Raleigh's squadron was not part of the fleet that excited the admiration of Gutierrez Flores. On the 19th he had been detached, in the words of his instructions, 'with the ships under his charge, and the Dutch squadron, to anchor near the entrance of the harbour, to take care that the ships riding near Cadiz do not escape,' and he took up a position that commanded St. Lucar as well as Cadiz. He was 'not to fight, except in self-defence,' without express instructions. At the mouth of St. Lucar he found some great ships, but they lay so near shore that he could not approach them, and finally they escaped in a mist, Raleigh very nearly running his own vessel aground. Meanwhile Essex and Charles Howard, a little in front of him, came to the conclusion in his absence that it would be best to land the soldiers and assault the town, without attempting the Spanish fleet.

Two hours after this determination had been arrived at, much to the dismay of many distinguished persons in the fleet whose position did not permit them to expostulate, Raleigh arrived to find Essex in the very act of disembarking his soldiers. There was a great sea on from the south, and some of the boats actually sank in the waves, but Essex nevertheless persisted, and was about to effect a landing west of the city. Raleigh came on board the 'Repulse,' 'and in the presence of all the colonels protested against the resolution,' showing Essex from his own superior knowledge and experience that by acting in this way he was running a risk of overthrowing 'the whole armies, their own lives, and her Majesty's future safety.' Essex excused himself, and laid the responsibility on the Lord Admiral.

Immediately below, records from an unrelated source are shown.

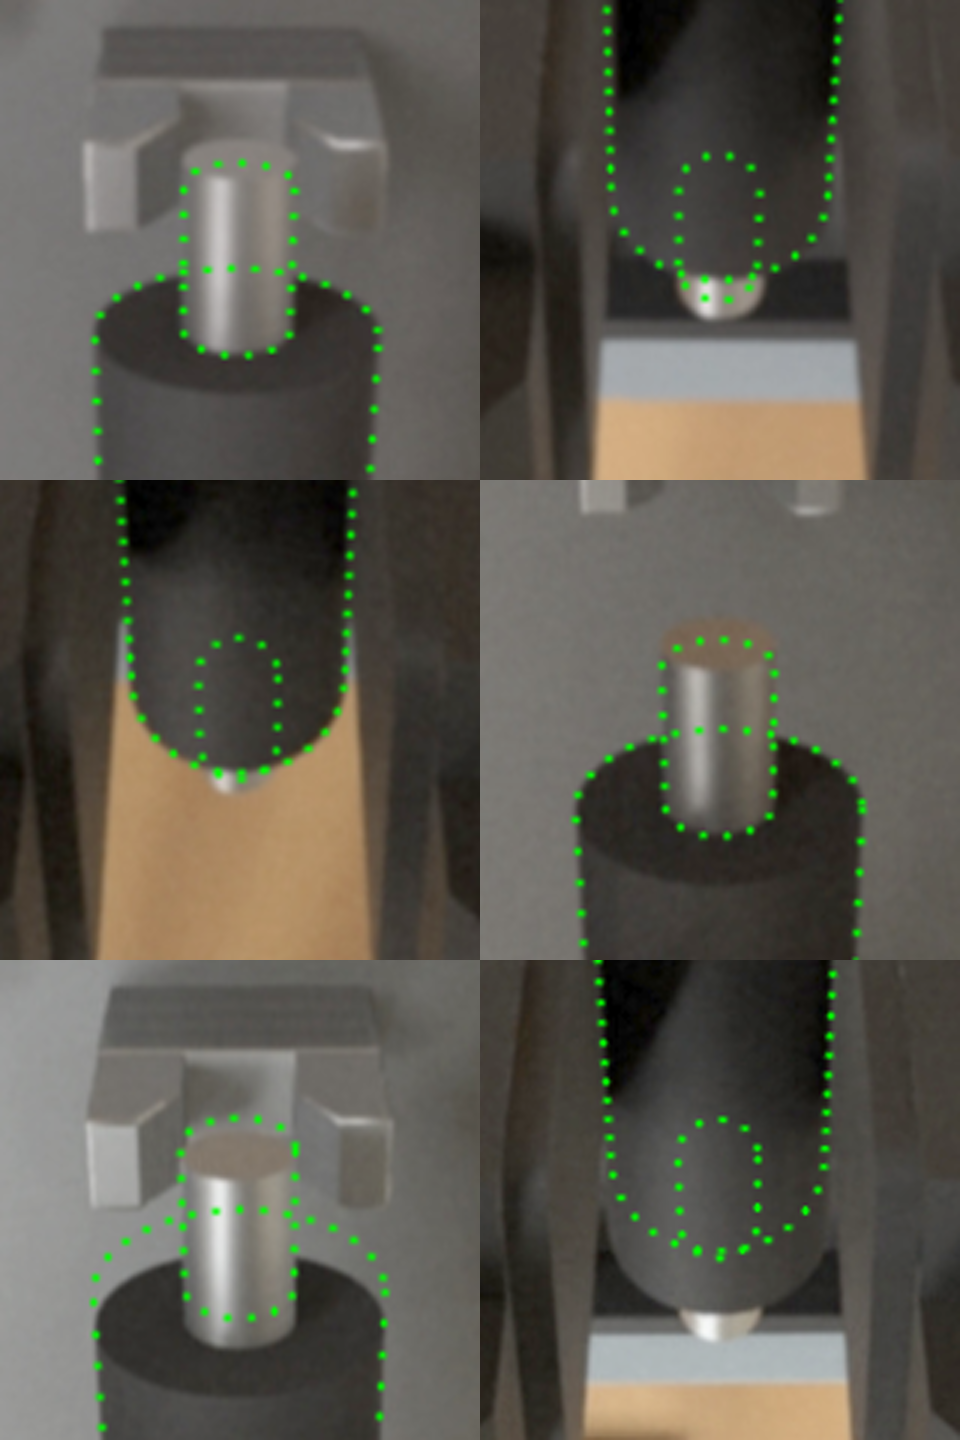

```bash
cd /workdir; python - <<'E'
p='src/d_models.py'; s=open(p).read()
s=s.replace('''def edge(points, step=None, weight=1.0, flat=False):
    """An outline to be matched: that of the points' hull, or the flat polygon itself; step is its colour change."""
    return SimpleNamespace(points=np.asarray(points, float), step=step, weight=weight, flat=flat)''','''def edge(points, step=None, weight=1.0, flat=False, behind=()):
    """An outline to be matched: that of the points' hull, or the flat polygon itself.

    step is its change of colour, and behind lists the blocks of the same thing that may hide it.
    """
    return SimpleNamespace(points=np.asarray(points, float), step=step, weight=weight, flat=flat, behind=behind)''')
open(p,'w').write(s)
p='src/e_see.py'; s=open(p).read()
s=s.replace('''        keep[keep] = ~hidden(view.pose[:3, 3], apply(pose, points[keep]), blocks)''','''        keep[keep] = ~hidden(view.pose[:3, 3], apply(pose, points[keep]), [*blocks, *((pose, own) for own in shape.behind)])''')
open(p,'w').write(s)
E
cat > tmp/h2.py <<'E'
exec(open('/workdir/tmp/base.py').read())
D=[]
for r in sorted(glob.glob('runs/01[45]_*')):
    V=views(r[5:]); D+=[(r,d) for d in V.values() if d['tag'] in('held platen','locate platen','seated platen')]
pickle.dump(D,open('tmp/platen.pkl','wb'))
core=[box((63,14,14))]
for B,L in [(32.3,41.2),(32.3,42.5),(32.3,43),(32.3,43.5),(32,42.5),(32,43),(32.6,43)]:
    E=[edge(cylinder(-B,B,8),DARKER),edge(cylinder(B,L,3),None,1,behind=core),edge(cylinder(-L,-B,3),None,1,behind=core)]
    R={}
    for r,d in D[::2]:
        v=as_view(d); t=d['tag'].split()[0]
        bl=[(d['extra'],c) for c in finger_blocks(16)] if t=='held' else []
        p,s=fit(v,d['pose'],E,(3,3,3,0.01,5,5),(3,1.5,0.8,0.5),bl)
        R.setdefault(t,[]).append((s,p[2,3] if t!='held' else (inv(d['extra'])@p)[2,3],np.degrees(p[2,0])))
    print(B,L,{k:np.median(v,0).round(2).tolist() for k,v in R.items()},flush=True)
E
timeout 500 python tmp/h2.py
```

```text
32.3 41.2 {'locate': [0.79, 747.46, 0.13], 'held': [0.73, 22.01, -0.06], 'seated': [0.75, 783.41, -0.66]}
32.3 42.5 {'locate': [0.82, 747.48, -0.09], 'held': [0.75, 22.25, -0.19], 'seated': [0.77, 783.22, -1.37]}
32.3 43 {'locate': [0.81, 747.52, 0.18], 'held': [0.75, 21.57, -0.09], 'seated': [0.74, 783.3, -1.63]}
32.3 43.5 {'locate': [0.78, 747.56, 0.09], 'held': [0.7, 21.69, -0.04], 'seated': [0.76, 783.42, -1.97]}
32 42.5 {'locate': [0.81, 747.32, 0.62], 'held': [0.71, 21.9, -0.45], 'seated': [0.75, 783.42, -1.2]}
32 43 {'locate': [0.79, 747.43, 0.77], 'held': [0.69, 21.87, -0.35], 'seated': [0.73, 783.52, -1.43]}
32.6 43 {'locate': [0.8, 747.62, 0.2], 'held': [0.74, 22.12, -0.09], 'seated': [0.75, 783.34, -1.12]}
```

Raleigh having once dared to oppose the generals, he received instant moral support. All the other commanders and gentlemen present clustered round him and entreated him to persist. Essex now declared himself convinced, and begged Raleigh to repeat his arguments to the Lord Admiral. Raleigh passed on to Howard's ship, 'The Ark Royal,' and by the evening the Admiral also was persuaded. Returning in his boat, as he passed the 'Repulse' Raleigh shouted up to Essex 'Intramus,' and the impetuous Earl, now as eager for a fight by sea as he had been a few hours before for a fight by land, flung his hat into the sea for joy, and prepared at that late hour to weigh anchor at once.

It took a good deal of time to get the soldiers out of the boats, and back into their respective ships. Essex, whom Raleigh seems to hint at under the cautious word 'many,' 'seeming desperately valiant, thought it a fault of mine to put off [the attack] till the morning; albeit we had neither agreed in what manner to fight, nor appointed who should lead, and who should second, whether by boarding or otherwise.' Raleigh, in his element when rapid action was requisite, passed to and fro between the generals, and at last from his own ship wrote a hasty letter to the Lord Admiral, giving his opinion as to the best way to arrange the order of battle, and requesting him to supply a couple of great fly-boats to attack each of the Spanish galleons, so that the latter might be captured before they were set on fire.